Nous comprenons que c’est la première fois depuis très longtemps qu’un Grand Maître fait le déplacement jusqu’à Maurice. Dans quel cadre s’inscrit cette visite ?
Cette visite s’inscrit dans un cadre plus global, à savoir la nécessité de montrer à nos loges hors métropole française qu’elles appartiennent pleinement au Grand Orient de France. Nous voulons montrer la reconnaissance que nous avons envers elles, et mieux, faire connaissance avec les membres de ces loges.

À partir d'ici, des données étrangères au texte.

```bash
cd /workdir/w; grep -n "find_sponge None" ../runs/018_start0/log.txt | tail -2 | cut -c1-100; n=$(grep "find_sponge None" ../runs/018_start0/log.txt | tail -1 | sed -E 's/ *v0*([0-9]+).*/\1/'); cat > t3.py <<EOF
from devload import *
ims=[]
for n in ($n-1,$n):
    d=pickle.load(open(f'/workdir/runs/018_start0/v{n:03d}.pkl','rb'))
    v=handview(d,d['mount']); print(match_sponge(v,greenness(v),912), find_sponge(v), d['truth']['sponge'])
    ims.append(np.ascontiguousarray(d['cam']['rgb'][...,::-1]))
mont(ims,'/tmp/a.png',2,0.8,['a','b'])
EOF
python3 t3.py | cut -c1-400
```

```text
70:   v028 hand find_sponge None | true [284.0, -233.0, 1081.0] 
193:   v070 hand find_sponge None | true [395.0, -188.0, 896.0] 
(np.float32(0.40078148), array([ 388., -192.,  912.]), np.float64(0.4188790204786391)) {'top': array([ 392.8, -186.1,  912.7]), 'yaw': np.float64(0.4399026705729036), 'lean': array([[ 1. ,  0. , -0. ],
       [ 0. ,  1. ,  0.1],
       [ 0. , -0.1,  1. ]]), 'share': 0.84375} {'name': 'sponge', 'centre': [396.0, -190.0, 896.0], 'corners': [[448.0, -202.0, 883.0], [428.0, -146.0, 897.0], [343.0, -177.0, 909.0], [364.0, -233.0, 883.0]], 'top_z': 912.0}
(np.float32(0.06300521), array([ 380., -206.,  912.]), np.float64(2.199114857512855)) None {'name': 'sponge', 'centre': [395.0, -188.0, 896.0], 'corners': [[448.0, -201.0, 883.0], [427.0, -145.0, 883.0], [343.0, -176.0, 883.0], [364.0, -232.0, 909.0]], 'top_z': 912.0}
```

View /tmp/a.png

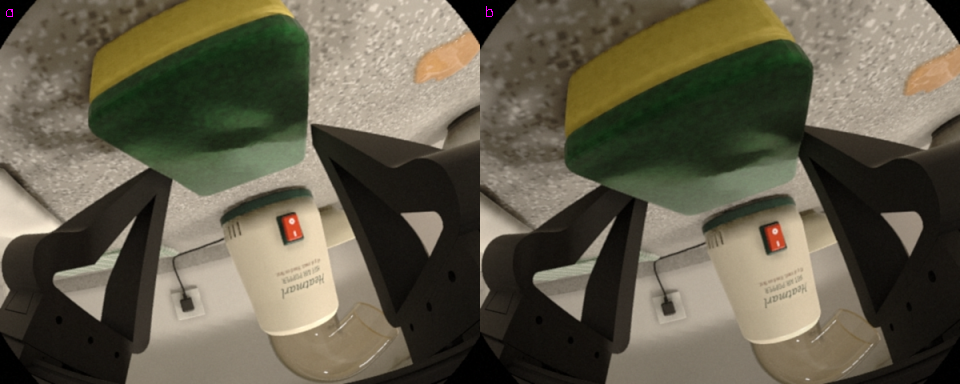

Vous avez également visité d’autres pays avant de venir à Maurice. Quelle est votre évaluation de la franc-maçonnerie dans la région et à Maurice ?
Une évaluation nécessite plus de temps et de recul. Au début, on sent à quel point nos frères et nos sœurs sont heureux de nous accueillir et montrent une très grande fraternité. Cette visite est pour moi très enrichissante parce qu’elle me permet de comprendre les problématiques locales et régionales qui sont très diverses.

Vous arrivez à un moment où nos pays sortent graduellement de l’emprise de la pandémie de Covid-19. Est-ce que cette pandémie a laissé des traces aussi bien en France et dans les régions que vous avez visitées ?
Bien sûr. En vérité il n’y a pas que le Covid-19. Cette pandémie est révélatrice d’une situation générale qui est lourde. Nous arrivons à un moment très compliqué de notre histoire. Nous sommes arrivés à une phase de l’évolution de l’humanité qui est très particulière. Le monde n’a pratiquement pas bougé depuis des millénaires ou très lentement. Il y a eu la société industrielle et les choses se sont accélérées d’un coup.

Nous avons atteint une troisième phase de développement, c’est-à-dire une société numérique avec un progrès scientifique à une vitesse vertigineuse. Beaucoup de progrès ont été accomplis dans le domaine de la communication. On ne sait plus très bien où l’on va. Cette incertitude pèse sur tout le monde et le Covid est venu mettre une chape de plomb sur tout cela.

Pensez-vous que le Covid-19 a mis à mal la cohésion dans la société ?
Je ne dirais pas mis à mal. Le Covid-19 est révélateur de beaucoup de choses et a peut-être joué un rôle de catalyseur dans nos sociétés. Par exemple, en France, il y a eu les gilets jaunes avant le Covid-19. Ce mouvement était déjà annonciateur d’une vraie crise sociétale. Les premiers gilets jaunes n’étaient pas des révolutionnaires. C’était surtout une population invisibilisée par le fonctionnement démocratique même. Le Covid est arrivé et a mis de la confusion dans un sujet déjà très complexe. Le traitement de la crise, le fonctionnement des pouvoirs en général étaient déjà très compliqués.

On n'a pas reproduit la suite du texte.